Clear Capital today reported that although February national home prices went down 1.9 percent year-over-year, the loss represented the lowest level of decline in over 10 months.
The national short term numbers were also better than recent months with a loss of only -0.6 percent quarter-over-quarter, very close to the sixth month performance, and highlighting the short term stability we've seen over last four months.
At the regional level, short term numbers were all slightly negative, with the largest hit being in the Midwest with a -1.8 percent drop in values. This region is still fighting hard against broader issues such as higher unemployment and REO saturation than the rest of the nation, and the winter season slow down that tends to hit the Midwest relatively hard. The West posted a relatively high level of year-over-year price depreciation, but showed a higher degree of stability in quarterly numbers, which is a positive sign for the region which has struggled over the last year. The Northeast continues to show relative strength.
Three out of four regions saw increasing levels of REO saturation but fought hard against the usual and often dramatic downward pressure on prices it brings. In fact, the regions saw higher REO saturation, the seasonal effects of winter, and an unsettled political environment (election year) but resisted these negatives effects surprisingly well. Price stability in this environment indicates the presence of positive forces, which could be the improving unemployment numbers, an increase in investor activity, and an increase in overall demand.

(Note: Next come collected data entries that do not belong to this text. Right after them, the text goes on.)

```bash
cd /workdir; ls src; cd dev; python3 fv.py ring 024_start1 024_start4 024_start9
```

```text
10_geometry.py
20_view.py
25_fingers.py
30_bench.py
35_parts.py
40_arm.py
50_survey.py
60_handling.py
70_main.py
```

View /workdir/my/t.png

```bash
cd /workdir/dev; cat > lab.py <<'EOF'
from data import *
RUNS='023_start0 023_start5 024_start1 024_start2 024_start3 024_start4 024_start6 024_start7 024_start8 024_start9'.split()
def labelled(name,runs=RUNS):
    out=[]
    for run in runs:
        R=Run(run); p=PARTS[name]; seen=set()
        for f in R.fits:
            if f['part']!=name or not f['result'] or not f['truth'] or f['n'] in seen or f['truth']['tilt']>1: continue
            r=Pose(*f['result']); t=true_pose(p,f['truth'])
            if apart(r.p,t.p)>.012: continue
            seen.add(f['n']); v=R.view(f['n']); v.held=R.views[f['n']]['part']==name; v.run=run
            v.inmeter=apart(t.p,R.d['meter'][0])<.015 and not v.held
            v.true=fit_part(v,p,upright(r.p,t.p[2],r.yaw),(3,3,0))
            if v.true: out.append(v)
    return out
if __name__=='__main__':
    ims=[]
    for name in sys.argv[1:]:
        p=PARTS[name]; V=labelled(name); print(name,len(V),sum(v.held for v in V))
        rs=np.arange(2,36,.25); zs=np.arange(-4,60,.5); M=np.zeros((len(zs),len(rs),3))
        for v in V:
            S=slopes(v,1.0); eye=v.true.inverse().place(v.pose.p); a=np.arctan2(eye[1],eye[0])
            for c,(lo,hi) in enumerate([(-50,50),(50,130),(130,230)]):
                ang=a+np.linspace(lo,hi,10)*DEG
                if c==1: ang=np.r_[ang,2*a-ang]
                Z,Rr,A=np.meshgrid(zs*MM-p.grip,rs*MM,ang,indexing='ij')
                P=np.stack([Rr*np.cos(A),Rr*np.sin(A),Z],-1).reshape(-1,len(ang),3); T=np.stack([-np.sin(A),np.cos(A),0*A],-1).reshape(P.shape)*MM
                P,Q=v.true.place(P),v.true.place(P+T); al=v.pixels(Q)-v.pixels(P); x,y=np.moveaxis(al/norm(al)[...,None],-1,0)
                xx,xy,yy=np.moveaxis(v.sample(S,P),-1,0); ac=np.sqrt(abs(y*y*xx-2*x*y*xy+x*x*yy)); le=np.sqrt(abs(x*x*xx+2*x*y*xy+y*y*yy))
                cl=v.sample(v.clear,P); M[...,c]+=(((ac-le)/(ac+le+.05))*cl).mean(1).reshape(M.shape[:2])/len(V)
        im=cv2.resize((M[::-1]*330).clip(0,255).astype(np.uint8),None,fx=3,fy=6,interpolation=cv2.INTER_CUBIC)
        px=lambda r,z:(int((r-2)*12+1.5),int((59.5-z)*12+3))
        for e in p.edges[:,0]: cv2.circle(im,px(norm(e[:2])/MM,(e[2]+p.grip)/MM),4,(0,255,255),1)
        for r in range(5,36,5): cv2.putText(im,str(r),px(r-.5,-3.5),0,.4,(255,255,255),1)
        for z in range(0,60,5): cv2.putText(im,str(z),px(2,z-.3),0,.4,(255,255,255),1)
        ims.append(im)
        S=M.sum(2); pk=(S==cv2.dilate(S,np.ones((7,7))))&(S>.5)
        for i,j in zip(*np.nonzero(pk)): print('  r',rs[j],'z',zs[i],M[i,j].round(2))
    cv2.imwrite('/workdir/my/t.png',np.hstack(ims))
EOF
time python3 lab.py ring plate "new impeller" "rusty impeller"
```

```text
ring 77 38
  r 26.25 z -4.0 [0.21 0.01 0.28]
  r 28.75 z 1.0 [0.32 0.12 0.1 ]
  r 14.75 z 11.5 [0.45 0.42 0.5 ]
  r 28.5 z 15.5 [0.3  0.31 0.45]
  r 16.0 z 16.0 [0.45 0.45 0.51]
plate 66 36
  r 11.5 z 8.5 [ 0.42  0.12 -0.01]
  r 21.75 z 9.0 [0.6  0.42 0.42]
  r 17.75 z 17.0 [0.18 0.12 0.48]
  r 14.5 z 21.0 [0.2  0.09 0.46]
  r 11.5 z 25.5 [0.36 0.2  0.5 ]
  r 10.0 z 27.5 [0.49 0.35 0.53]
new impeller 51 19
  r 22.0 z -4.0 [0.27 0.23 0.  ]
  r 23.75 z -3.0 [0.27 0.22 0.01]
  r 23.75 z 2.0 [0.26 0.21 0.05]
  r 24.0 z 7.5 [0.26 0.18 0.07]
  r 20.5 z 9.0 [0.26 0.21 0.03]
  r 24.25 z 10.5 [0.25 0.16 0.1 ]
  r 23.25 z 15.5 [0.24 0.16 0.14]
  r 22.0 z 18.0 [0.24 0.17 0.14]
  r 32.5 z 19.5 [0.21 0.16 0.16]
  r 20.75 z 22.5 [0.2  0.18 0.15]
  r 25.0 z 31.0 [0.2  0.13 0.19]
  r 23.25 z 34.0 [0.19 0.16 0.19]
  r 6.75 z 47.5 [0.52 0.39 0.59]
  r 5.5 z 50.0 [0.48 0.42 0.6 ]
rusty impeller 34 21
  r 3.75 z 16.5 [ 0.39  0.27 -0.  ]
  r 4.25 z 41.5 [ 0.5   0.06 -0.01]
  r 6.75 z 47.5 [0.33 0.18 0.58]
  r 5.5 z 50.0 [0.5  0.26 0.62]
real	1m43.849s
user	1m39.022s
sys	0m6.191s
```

Each metro on the list held onto quarterly gains, but with just six of the Top 15 showing price growth of greater than 2 percent. However, the quarterly gains for this group averaged 2.4 percent against the 1.5 percent average quarterly gain posted for the Top 15 group last month.
Clear Capital Chief Economist Alex Villacorta said in an interview that the markets' abnilit to sustain gains in light of the increase in REO saturation shows market strength, which is a good omen for the coming influx of foreclosures in the wake of the multi-state AG settlement.
The group had an average REO saturation level at 27.3 percent, which is 1.5 percentage points above the national level of 25.8 percent. While Las Vegas made its way into the Top 15 performing markets with a small quarterly gain of 0.8 percent against an annual loss totaling 6.7 percent, there are indications this market is not yet heading in the right direction.
Underlying the small growth for this month are substantial declines in the low tier segment of that market, or those homes selling for $65,000 or less. This goes squarely against the trend seen in other hard hit areas such as Orlando, Miami, and Phoenix where prices are going up in the lower price tiers as investors are paying cash to take advantage of the rental markets, Villacorta said.
Villacorta said he doesn't expect the backlog of properties in the foreclosure pipeline to come on market in the next 12 months, especially in judicial states, where the backlogs are the greatest. "Releasing REOs in a flood creates diminishing returns for lenders and at some point, that becomes a worse option," he said.